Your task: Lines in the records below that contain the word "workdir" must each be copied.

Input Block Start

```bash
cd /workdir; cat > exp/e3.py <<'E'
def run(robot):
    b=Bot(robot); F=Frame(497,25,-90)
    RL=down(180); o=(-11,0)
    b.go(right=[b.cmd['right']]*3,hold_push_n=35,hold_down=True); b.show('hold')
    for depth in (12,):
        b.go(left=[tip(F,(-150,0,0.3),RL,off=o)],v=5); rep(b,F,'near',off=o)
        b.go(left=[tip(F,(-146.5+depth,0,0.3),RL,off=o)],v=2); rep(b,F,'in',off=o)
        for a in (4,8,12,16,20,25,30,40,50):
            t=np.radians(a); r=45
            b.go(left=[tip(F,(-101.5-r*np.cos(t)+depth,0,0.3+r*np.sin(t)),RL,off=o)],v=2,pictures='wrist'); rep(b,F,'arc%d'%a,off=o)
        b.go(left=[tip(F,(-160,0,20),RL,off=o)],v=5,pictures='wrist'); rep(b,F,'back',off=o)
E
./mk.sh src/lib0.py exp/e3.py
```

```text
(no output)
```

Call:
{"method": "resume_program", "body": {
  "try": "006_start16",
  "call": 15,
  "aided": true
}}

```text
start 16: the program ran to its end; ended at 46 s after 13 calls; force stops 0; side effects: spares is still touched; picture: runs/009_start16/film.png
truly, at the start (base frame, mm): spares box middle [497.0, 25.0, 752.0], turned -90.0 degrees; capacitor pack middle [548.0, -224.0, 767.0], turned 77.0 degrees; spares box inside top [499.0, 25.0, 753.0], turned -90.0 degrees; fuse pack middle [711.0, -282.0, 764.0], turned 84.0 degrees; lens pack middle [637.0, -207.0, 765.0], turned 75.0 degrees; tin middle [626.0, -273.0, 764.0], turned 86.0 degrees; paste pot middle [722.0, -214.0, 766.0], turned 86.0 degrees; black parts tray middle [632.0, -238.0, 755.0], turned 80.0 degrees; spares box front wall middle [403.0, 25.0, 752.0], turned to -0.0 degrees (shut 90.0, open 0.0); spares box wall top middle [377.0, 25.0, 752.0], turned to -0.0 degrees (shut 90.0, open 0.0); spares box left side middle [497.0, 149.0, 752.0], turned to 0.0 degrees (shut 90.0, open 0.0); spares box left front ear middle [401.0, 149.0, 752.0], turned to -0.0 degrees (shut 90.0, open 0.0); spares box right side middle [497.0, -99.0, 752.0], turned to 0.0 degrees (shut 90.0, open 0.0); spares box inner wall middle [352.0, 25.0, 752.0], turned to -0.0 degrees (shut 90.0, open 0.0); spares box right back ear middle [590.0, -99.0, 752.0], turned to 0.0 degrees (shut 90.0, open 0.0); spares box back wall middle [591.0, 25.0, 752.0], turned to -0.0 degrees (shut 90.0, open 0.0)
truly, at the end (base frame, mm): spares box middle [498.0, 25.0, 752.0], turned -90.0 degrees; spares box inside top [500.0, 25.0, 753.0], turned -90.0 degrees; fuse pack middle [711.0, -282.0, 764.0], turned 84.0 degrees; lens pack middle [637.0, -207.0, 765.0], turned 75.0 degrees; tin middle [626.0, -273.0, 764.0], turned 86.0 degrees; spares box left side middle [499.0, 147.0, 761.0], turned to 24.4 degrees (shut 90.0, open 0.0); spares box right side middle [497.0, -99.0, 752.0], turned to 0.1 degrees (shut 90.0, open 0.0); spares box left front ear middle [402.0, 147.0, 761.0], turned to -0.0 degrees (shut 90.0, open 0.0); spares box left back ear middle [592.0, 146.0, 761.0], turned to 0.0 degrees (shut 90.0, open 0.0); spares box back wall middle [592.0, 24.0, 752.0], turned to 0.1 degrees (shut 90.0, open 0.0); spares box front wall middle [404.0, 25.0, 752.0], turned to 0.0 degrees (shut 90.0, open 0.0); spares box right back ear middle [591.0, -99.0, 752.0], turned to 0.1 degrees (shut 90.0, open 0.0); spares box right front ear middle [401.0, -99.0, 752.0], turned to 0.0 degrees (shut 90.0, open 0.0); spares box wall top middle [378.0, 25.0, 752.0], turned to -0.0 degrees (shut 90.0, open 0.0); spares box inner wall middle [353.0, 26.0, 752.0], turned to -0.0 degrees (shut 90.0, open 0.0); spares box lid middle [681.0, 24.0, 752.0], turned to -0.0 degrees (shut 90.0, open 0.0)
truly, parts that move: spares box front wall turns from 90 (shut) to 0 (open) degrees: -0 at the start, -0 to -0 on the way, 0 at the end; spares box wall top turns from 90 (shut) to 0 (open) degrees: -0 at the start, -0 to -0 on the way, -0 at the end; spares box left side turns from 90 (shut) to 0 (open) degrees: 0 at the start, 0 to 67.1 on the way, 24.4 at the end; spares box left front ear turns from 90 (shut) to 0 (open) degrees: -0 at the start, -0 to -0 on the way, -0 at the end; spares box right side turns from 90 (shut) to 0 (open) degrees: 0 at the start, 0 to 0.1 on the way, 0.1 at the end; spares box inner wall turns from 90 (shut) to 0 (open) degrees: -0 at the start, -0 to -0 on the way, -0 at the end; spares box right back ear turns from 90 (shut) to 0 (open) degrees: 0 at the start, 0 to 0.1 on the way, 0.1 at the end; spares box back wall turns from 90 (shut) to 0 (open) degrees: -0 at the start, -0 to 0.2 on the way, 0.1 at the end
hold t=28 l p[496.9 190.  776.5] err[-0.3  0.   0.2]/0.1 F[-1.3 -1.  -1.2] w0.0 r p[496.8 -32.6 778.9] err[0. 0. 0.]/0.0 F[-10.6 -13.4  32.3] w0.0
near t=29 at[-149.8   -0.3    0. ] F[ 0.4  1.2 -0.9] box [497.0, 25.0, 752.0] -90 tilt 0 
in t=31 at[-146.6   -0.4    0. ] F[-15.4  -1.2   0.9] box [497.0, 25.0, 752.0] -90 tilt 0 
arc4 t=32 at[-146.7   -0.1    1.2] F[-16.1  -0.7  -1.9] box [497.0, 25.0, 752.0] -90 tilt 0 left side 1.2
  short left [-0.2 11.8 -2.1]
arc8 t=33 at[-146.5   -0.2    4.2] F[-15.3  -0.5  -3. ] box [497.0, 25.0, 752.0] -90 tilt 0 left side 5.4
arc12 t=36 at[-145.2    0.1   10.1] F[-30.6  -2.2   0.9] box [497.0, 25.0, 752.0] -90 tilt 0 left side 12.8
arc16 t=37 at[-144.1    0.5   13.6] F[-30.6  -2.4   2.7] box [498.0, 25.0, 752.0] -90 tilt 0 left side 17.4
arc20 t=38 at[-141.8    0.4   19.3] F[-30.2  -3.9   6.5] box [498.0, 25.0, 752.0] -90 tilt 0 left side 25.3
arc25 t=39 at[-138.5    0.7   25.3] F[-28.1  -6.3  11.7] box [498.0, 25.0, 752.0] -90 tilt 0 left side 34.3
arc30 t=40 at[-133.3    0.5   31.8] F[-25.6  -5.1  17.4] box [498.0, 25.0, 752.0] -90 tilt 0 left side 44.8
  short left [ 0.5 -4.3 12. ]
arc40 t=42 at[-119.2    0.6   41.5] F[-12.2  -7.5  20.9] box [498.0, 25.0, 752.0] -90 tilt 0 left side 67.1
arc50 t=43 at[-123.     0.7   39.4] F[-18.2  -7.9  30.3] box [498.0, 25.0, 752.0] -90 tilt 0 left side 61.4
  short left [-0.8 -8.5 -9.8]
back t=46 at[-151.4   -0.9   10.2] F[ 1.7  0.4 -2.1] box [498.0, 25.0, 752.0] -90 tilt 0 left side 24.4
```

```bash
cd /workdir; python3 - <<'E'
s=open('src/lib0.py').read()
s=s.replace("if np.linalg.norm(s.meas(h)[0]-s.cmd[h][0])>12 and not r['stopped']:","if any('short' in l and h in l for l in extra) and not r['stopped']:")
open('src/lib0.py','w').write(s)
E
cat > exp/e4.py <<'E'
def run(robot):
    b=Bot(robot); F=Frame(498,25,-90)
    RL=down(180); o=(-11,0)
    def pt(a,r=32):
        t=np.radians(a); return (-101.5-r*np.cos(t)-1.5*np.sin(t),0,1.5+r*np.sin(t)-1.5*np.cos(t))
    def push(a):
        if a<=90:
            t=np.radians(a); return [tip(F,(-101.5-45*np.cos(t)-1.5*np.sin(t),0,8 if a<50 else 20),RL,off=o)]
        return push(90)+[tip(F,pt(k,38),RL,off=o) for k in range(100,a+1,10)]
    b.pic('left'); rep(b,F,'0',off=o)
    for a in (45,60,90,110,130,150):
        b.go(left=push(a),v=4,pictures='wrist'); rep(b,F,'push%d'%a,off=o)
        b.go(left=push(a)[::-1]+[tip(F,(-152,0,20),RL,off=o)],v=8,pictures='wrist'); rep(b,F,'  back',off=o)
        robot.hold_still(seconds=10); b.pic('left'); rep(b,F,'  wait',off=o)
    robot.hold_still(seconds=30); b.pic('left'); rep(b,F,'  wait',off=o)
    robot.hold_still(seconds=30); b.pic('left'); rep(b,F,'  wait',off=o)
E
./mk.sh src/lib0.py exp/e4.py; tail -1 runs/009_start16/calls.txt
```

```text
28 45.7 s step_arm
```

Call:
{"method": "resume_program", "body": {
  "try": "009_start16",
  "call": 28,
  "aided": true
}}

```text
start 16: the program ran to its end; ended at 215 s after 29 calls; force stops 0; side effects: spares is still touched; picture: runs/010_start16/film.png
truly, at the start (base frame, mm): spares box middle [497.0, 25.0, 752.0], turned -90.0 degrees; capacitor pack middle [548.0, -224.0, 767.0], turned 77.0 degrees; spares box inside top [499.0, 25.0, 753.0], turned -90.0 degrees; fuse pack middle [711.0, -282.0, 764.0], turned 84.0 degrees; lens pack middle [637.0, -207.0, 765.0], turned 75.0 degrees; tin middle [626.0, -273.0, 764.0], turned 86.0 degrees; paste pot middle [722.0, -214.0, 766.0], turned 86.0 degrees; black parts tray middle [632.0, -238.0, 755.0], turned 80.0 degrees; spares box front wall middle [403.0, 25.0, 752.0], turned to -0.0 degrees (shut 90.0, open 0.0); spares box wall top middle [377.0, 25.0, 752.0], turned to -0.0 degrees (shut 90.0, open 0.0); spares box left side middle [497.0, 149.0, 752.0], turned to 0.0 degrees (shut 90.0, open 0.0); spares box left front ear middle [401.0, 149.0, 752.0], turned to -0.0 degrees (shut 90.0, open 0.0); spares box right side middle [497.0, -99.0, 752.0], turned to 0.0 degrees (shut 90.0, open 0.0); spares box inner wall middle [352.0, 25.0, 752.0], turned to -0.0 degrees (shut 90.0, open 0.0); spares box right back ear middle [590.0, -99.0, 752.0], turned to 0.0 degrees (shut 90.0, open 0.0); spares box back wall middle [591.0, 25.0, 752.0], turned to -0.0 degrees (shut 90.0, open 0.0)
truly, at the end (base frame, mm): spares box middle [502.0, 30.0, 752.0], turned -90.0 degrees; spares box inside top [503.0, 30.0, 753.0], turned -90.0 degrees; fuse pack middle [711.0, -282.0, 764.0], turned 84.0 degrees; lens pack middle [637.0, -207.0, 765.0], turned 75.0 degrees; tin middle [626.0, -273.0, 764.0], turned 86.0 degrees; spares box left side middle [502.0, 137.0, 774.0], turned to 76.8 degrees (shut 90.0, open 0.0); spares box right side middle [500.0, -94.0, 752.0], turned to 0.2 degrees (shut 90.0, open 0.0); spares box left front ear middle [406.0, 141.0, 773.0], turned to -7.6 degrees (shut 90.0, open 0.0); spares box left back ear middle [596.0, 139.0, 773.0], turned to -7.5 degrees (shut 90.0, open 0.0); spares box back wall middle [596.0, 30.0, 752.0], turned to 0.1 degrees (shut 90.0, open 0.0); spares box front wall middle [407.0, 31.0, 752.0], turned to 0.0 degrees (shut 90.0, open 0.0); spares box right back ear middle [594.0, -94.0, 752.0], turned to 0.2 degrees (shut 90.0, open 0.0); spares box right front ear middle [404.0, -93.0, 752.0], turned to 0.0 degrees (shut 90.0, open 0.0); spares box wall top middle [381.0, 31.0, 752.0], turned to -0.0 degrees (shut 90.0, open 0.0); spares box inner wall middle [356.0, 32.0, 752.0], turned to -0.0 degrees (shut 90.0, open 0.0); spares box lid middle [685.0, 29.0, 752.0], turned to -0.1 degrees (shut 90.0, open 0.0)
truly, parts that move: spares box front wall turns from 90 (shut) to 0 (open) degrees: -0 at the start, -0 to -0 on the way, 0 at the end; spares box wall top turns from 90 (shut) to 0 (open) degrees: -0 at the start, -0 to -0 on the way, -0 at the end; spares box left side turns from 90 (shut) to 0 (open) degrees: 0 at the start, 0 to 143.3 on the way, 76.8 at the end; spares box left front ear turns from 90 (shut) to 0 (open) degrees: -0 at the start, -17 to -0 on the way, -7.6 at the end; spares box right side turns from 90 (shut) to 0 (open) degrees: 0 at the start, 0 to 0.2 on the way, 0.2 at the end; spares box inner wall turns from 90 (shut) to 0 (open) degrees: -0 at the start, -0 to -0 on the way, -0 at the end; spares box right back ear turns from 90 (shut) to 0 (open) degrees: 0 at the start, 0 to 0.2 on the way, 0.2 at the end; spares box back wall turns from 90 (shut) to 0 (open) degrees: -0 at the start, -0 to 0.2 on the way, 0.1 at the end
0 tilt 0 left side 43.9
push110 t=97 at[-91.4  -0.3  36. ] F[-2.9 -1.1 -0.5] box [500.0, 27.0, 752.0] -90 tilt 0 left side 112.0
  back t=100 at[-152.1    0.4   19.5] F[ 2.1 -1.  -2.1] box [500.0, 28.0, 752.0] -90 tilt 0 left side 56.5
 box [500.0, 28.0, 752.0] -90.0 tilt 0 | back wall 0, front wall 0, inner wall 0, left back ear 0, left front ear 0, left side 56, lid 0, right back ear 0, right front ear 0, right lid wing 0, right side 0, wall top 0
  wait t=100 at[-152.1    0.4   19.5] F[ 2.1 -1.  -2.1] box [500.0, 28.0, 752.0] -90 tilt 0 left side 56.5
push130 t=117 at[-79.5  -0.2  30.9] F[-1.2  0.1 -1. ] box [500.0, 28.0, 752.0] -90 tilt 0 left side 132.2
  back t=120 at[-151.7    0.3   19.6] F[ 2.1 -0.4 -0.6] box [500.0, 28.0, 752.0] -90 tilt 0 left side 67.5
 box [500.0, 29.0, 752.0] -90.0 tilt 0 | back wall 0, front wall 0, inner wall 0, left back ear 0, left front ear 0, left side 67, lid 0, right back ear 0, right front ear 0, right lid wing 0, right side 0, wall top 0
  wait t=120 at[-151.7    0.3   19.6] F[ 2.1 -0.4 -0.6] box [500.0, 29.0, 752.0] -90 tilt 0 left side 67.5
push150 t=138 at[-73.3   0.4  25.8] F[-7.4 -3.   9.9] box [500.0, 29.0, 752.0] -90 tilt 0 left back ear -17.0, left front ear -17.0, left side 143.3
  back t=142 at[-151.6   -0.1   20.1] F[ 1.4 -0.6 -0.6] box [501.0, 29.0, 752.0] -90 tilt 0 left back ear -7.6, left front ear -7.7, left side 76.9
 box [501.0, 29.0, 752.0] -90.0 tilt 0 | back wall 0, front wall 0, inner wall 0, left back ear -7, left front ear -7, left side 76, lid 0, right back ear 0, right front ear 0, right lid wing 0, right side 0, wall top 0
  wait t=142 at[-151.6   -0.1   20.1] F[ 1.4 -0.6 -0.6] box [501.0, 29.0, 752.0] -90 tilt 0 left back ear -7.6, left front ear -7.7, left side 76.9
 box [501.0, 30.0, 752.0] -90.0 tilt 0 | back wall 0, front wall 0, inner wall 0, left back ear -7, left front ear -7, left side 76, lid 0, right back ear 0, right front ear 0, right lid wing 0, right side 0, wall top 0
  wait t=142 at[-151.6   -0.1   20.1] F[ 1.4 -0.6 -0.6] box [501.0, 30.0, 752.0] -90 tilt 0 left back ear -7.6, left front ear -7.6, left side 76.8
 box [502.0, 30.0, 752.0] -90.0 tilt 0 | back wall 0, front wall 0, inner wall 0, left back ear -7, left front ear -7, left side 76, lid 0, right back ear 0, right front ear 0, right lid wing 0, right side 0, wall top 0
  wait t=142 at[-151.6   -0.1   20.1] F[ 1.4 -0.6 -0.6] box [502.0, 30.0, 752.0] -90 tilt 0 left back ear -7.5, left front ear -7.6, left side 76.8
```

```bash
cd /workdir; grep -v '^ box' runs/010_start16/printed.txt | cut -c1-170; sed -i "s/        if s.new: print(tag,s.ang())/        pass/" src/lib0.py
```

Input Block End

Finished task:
cd /workdir; cat > exp/e3.py <<'E'
cd /workdir; python3 - <<'E'
cd /workdir; grep -v '^ box' runs/010_start16/printed.txt | cut -c1-170; sed -i "s/        if s.new: print(tag,s.ang())/        pass/" src/lib0.py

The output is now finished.